先日、最果タヒ展に行ってきた。自分は最果タヒさんについては昔[Alexandros]のハナウタという曲の詩を担当したことくらいしか知らなかったし、増して本人の書いた詩というものを読んだことがない。ただTwitterのタイムラインに流れてきた最果タヒ展の展示写真を見て心惹かれたから、それだけの理由だった。
人は思いがけない出会いには心を奪われやすい。自分も例に漏れずそんな思いがけない出会いに堕ちた一目惚れの被害者だったわけで、気がつけば本能の赴くまま給料日前だというのに腹を空かせた財布片手に渋谷のパルコまで足を運んでいた。

衝動的に訪れた最果タヒ展の中は言葉で満ち溢れていた。詩人の展示会なのだから当然と言えば当然だし、なんなら写真を見た時点でわかることではあるがやはり実物を目にすると改めて言葉というものが空間を形作る光景に圧倒された。
展示会の中には多くの人がいたがどのような人がいたのかは覚えていない。人の顔や姿が空間に漂う言葉に掻き消されてしまったからだろうか。人に囲まれた中でどうしても一人でいるような感覚であった。誰も彼もが口を噤んで一人だった。今思えばそれはポジティブな言葉もネガティブな言葉も全てが綯交ぜに空間に浮かべられていたから、展示会の中にある言葉が自分達の心の内を代替してくれたから、だから皆黙り込んでいたのだと思う。

展示会の中では様々な方法で詩が展示されていた。壁に書かれた詩、立体物として芸術作品のように展示された詩、天井から吊り下げられた詩、宙に浮かぶ大きな輪っかの内側に書かれた詩、姿形を変え視覚的なバラエティに富んだ作品の数々がそこにはあった。
紙の上に書かれることなく壁に、立体物に、空中に、自由気ままに決まった姿を持たないその様は言葉というものは流動的であるとそう自分に伝えているかのようだった。

確かに言葉が人によって生み出されてから今現在に至るまでに決まった姿でいたことなんてなかったのだろう。
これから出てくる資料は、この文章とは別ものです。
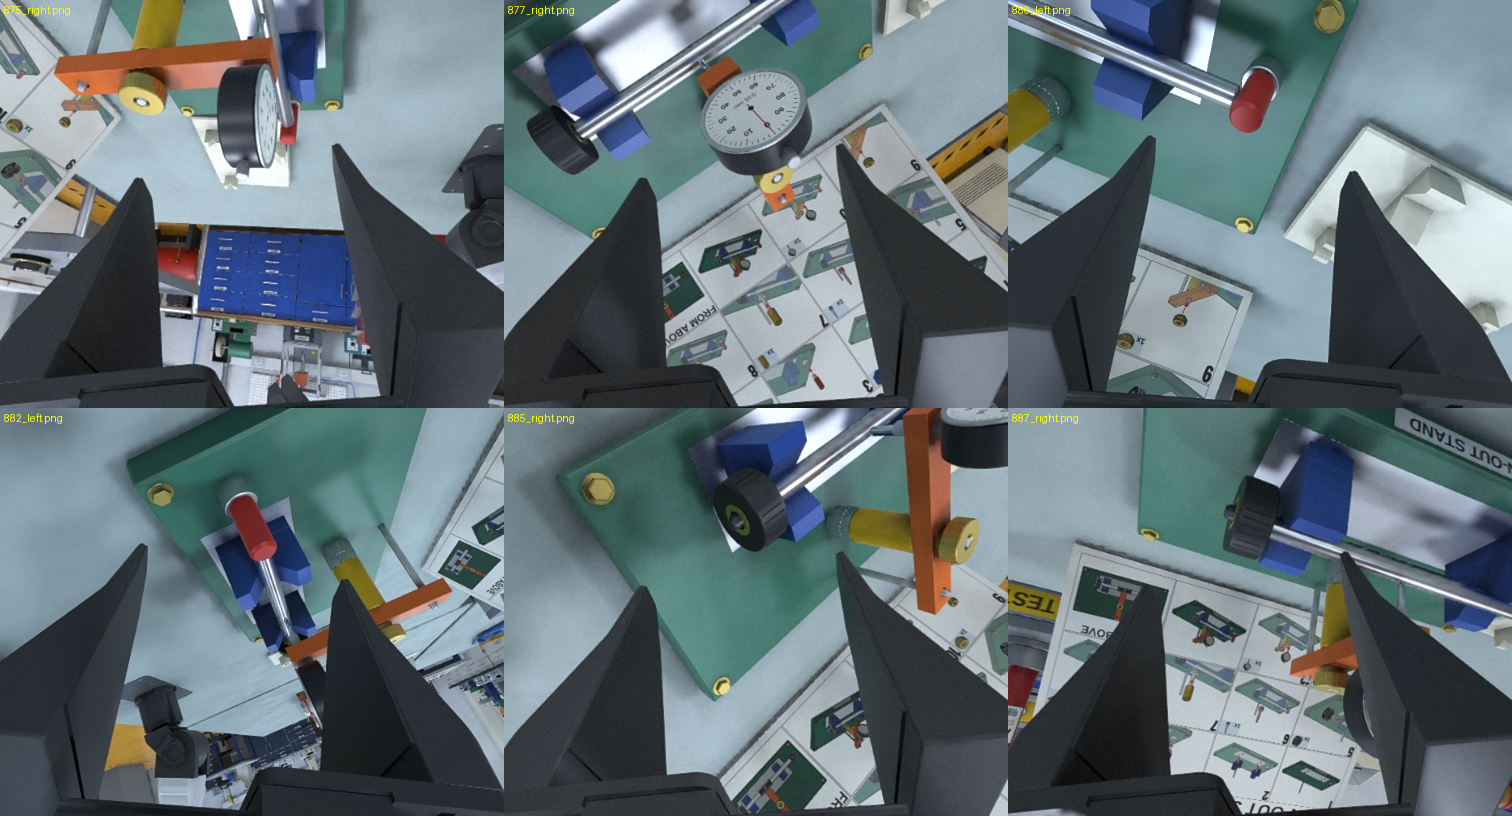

「早急」は「そうきゅう」と読み方を変え「性癖」は「性的嗜好」へと意味を変えた。
このような言葉の不安定さというものを詩を通して、展示物を通して視覚的に私達へと伝えること。それこそが最果タヒ展における一つの重要な目的であったのかもしれない。名前だけしか最果タヒさんのことを知らなかった自分がこんなこと言うのもおこがましいのかもしれないがそう受け取れた。

中原中也や吉野弘、宮沢賢治など自分自身詩というものに触れてきたことは何度かあったが、言葉の様態を変え様々なアプローチで詩を読むという行為はとても新鮮な体験であったし、姿形を変化させていく言葉の総体である詩というものへの読み方を考えさせられた。
そして何より最果タヒさん本人の詩集というものに興味が湧くとても面白い展示会だった。給料日になったらお腹を膨らませた財布を持って『夜景座生まれ』を買いに行きたい。